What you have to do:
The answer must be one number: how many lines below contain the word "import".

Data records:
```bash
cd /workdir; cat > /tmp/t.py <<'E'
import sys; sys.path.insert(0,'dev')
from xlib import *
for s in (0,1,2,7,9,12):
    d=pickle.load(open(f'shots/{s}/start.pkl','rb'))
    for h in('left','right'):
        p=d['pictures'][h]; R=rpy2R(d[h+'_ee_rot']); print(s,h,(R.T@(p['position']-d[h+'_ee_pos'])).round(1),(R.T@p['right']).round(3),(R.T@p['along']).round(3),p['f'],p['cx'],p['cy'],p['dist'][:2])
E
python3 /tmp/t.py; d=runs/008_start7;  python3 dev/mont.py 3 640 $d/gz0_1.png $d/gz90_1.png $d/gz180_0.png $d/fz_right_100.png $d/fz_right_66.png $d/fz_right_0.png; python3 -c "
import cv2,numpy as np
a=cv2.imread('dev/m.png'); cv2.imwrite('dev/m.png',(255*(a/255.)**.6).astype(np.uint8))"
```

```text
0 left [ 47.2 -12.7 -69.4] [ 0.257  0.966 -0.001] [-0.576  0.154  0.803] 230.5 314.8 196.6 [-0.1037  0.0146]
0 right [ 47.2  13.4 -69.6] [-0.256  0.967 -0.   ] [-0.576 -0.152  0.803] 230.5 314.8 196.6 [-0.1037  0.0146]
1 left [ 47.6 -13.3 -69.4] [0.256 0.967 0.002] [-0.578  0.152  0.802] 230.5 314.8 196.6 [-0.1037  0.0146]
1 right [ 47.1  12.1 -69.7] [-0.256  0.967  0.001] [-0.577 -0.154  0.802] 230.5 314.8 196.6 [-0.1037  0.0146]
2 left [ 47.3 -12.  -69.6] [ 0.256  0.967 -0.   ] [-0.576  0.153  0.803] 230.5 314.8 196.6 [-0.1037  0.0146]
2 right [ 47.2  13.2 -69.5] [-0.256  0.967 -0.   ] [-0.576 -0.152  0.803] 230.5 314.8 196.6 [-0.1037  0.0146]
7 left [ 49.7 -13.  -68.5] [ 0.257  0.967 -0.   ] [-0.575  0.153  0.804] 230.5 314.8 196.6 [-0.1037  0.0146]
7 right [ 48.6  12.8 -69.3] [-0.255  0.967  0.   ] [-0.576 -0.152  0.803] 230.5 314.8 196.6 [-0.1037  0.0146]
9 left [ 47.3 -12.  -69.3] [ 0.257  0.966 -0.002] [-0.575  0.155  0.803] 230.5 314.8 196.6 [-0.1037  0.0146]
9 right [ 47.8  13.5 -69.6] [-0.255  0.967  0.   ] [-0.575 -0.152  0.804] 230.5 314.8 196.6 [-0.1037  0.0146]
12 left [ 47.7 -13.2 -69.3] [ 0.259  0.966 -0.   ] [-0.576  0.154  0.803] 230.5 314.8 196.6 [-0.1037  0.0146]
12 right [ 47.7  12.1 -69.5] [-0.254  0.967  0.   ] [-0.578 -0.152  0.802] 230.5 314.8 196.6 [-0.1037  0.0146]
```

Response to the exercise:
3